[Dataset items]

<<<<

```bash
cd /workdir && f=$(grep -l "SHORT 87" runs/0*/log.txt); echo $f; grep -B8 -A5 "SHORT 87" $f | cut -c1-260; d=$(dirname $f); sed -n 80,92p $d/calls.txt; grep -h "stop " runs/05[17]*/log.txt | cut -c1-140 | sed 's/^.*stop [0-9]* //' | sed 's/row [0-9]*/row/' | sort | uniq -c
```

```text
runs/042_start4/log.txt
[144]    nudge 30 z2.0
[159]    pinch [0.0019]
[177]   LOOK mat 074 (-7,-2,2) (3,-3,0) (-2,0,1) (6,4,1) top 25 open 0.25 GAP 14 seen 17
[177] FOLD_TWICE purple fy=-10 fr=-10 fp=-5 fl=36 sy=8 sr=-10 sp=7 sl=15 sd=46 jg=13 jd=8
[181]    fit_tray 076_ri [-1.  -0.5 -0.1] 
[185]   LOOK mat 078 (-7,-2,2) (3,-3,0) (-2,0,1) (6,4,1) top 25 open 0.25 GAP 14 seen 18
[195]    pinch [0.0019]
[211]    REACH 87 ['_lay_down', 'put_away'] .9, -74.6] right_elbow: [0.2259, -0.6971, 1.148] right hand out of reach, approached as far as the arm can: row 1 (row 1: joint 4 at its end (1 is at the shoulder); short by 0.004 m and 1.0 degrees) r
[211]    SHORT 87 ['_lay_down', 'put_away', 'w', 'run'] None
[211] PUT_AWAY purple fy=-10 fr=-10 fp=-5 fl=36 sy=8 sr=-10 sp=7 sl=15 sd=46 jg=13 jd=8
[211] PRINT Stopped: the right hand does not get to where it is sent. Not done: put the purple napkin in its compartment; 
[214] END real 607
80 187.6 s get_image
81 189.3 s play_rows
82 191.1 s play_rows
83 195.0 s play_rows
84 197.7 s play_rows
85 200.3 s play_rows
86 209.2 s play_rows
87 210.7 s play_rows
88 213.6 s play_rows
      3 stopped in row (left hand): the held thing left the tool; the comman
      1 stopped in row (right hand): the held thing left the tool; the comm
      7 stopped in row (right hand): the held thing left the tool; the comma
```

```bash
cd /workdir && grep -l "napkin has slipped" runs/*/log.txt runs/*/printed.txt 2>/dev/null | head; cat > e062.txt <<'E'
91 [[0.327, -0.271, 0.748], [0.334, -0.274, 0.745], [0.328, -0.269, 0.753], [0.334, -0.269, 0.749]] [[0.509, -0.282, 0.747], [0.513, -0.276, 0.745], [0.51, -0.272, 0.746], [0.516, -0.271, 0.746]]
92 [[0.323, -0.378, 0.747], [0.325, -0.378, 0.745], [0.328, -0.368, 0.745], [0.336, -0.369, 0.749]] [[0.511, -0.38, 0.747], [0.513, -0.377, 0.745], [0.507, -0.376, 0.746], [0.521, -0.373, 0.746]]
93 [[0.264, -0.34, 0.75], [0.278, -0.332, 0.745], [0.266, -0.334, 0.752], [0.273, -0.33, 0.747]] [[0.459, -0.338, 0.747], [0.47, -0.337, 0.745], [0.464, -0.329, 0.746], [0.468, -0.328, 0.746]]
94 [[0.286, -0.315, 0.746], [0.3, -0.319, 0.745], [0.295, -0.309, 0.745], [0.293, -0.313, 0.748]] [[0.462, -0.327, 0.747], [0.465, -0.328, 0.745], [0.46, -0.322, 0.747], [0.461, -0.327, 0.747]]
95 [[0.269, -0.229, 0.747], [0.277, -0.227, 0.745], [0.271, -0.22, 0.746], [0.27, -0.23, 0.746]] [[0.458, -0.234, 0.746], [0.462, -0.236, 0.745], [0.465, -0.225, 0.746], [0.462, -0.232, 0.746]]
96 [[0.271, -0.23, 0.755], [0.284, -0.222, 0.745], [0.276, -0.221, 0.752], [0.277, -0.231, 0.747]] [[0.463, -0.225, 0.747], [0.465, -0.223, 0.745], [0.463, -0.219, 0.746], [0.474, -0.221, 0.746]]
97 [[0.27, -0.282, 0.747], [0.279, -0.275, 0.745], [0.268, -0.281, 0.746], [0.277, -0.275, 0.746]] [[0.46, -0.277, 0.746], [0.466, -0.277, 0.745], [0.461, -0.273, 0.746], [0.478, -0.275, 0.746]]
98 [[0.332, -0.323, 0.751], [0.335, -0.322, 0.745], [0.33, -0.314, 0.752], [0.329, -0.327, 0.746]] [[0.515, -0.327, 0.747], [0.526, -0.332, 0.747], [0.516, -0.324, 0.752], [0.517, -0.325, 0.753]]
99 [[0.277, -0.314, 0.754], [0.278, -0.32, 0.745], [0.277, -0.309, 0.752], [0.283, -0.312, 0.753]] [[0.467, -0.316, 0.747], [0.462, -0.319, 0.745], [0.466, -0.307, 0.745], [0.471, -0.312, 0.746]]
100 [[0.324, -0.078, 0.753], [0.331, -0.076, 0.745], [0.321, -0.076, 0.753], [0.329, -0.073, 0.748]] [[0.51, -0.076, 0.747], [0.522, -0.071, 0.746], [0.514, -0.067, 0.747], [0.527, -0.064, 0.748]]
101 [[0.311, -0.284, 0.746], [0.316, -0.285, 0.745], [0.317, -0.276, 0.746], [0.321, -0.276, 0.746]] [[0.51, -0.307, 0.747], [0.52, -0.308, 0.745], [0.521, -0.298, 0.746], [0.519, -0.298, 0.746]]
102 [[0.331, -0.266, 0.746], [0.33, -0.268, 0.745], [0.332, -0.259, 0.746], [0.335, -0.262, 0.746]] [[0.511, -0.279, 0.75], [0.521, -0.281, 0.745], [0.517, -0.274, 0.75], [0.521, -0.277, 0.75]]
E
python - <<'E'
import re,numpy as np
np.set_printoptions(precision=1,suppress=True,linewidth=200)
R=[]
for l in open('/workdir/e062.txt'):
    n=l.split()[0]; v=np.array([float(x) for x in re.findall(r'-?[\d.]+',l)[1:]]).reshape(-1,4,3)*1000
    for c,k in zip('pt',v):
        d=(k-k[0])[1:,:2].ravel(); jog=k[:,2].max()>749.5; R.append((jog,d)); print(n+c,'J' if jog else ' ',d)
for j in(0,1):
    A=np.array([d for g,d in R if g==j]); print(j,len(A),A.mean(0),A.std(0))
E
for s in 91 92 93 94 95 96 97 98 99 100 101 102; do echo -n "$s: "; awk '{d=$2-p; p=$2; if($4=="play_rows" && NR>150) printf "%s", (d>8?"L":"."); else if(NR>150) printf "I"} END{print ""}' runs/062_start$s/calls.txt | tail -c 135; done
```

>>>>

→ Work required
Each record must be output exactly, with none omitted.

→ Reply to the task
```bash
cd /workdir && f=$(grep -l "SHORT 87" runs/0*/log.txt); echo $f; grep -B8 -A5 "SHORT 87" $f | cut -c1-260; d=$(dirname $f); sed -n 80,92p $d/calls.txt; grep -h "stop " runs/05[17]*/log.txt | cut -c1-140 | sed 's/^.*stop [0-9]* //' | sed 's/row [0-9]*/row/' | sort | uniq -c
```

```text
runs/042_start4/log.txt
[144]    nudge 30 z2.0
[159]    pinch [0.0019]
[177]   LOOK mat 074 (-7,-2,2) (3,-3,0) (-2,0,1) (6,4,1) top 25 open 0.25 GAP 14 seen 17
[177] FOLD_TWICE purple fy=-10 fr=-10 fp=-5 fl=36 sy=8 sr=-10 sp=7 sl=15 sd=46 jg=13 jd=8
[181]    fit_tray 076_ri [-1.  -0.5 -0.1] 
[185]   LOOK mat 078 (-7,-2,2) (3,-3,0) (-2,0,1) (6,4,1) top 25 open 0.25 GAP 14 seen 18
[195]    pinch [0.0019]
[211]    REACH 87 ['_lay_down', 'put_away'] .9, -74.6] right_elbow: [0.2259, -0.6971, 1.148] right hand out of reach, approached as far as the arm can: row 1 (row 1: joint 4 at its end (1 is at the shoulder); short by 0.004 m and 1.0 degrees) r
[211]    SHORT 87 ['_lay_down', 'put_away', 'w', 'run'] None
[211] PUT_AWAY purple fy=-10 fr=-10 fp=-5 fl=36 sy=8 sr=-10 sp=7 sl=15 sd=46 jg=13 jd=8
[211] PRINT Stopped: the right hand does not get to where it is sent. Not done: put the purple napkin in its compartment; 
[214] END real 607
80 187.6 s get_image
81 189.3 s play_rows
82 191.1 s play_rows
83 195.0 s play_rows
84 197.7 s play_rows
85 200.3 s play_rows
86 209.2 s play_rows
87 210.7 s play_rows
88 213.6 s play_rows
      3 stopped in row (left hand): the held thing left the tool; the comman
      1 stopped in row (right hand): the held thing left the tool; the comm
      7 stopped in row (right hand): the held thing left the tool; the comma
```

```bash
cd /workdir && grep -l "napkin has slipped" runs/*/log.txt runs/*/printed.txt 2>/dev/null | head; cat > e062.txt <<'E'
91 [[0.327, -0.271, 0.748], [0.334, -0.274, 0.745], [0.328, -0.269, 0.753], [0.334, -0.269, 0.749]] [[0.509, -0.282, 0.747], [0.513, -0.276, 0.745], [0.51, -0.272, 0.746], [0.516, -0.271, 0.746]]
92 [[0.323, -0.378, 0.747], [0.325, -0.378, 0.745], [0.328, -0.368, 0.745], [0.336, -0.369, 0.749]] [[0.511, -0.38, 0.747], [0.513, -0.377, 0.745], [0.507, -0.376, 0.746], [0.521, -0.373, 0.746]]
93 [[0.264, -0.34, 0.75], [0.278, -0.332, 0.745], [0.266, -0.334, 0.752], [0.273, -0.33, 0.747]] [[0.459, -0.338, 0.747], [0.47, -0.337, 0.745], [0.464, -0.329, 0.746], [0.468, -0.328, 0.746]]
94 [[0.286, -0.315, 0.746], [0.3, -0.319, 0.745], [0.295, -0.309, 0.745], [0.293, -0.313, 0.748]] [[0.462, -0.327, 0.747], [0.465, -0.328, 0.745], [0.46, -0.322, 0.747], [0.461, -0.327, 0.747]]
95 [[0.269, -0.229, 0.747], [0.277, -0.227, 0.745], [0.271, -0.22, 0.746], [0.27, -0.23, 0.746]] [[0.458, -0.234, 0.746], [0.462, -0.236, 0.745], [0.465, -0.225, 0.746], [0.462, -0.232, 0.746]]
96 [[0.271, -0.23, 0.755], [0.284, -0.222, 0.745], [0.276, -0.221, 0.752], [0.277, -0.231, 0.747]] [[0.463, -0.225, 0.747], [0.465, -0.223, 0.745], [0.463, -0.219, 0.746], [0.474, -0.221, 0.746]]
97 [[0.27, -0.282, 0.747], [0.279, -0.275, 0.745], [0.268, -0.281, 0.746], [0.277, -0.275, 0.746]] [[0.46, -0.277, 0.746], [0.466, -0.277, 0.745], [0.461, -0.273, 0.746], [0.478, -0.275, 0.746]]
98 [[0.332, -0.323, 0.751], [0.335, -0.322, 0.745], [0.33, -0.314, 0.752], [0.329, -0.327, 0.746]] [[0.515, -0.327, 0.747], [0.526, -0.332, 0.747], [0.516, -0.324, 0.752], [0.517, -0.325, 0.753]]
99 [[0.277, -0.314, 0.754], [0.278, -0.32, 0.745], [0.277, -0.309, 0.752], [0.283, -0.312, 0.753]] [[0.467, -0.316, 0.747], [0.462, -0.319, 0.745], [0.466, -0.307, 0.745], [0.471, -0.312, 0.746]]
100 [[0.324, -0.078, 0.753], [0.331, -0.076, 0.745], [0.321, -0.076, 0.753], [0.329, -0.073, 0.748]] [[0.51, -0.076, 0.747], [0.522, -0.071, 0.746], [0.514, -0.067, 0.747], [0.527, -0.064, 0.748]]
101 [[0.311, -0.284, 0.746], [0.316, -0.285, 0.745], [0.317, -0.276, 0.746], [0.321, -0.276, 0.746]] [[0.51, -0.307, 0.747], [0.52, -0.308, 0.745], [0.521, -0.298, 0.746], [0.519, -0.298, 0.746]]
102 [[0.331, -0.266, 0.746], [0.33, -0.268, 0.745], [0.332, -0.259, 0.746], [0.335, -0.262, 0.746]] [[0.511, -0.279, 0.75], [0.521, -0.281, 0.745], [0.517, -0.274, 0.75], [0.521, -0.277, 0.75]]
E
python - <<'E'
import re,numpy as np
np.set_printoptions(precision=1,suppress=True,linewidth=200)
R=[]
for l in open('/workdir/e062.txt'):
    n=l.split()[0]; v=np.array([float(x) for x in re.findall(r'-?[\d.]+',l)[1:]]).reshape(-1,4,3)*1000
    for c,k in zip('pt',v):
        d=(k-k[0])[1:,:2].ravel(); jog=k[:,2].max()>749.5; R.append((jog,d)); print(n+c,'J' if jog else ' ',d)
for j in(0,1):
    A=np.array([d for g,d in R if g==j]); print(j,len(A),A.mean(0),A.std(0))
E
for s in 91 92 93 94 95 96 97 98 99 100 101 102; do echo -n "$s: "; awk '{d=$2-p; p=$2; if($4=="play_rows" && NR>150) printf "%s", (d>8?"L":"."); else if(NR>150) printf "I"} END{print ""}' runs/062_start$s/calls.txt | tail -c 135; done
```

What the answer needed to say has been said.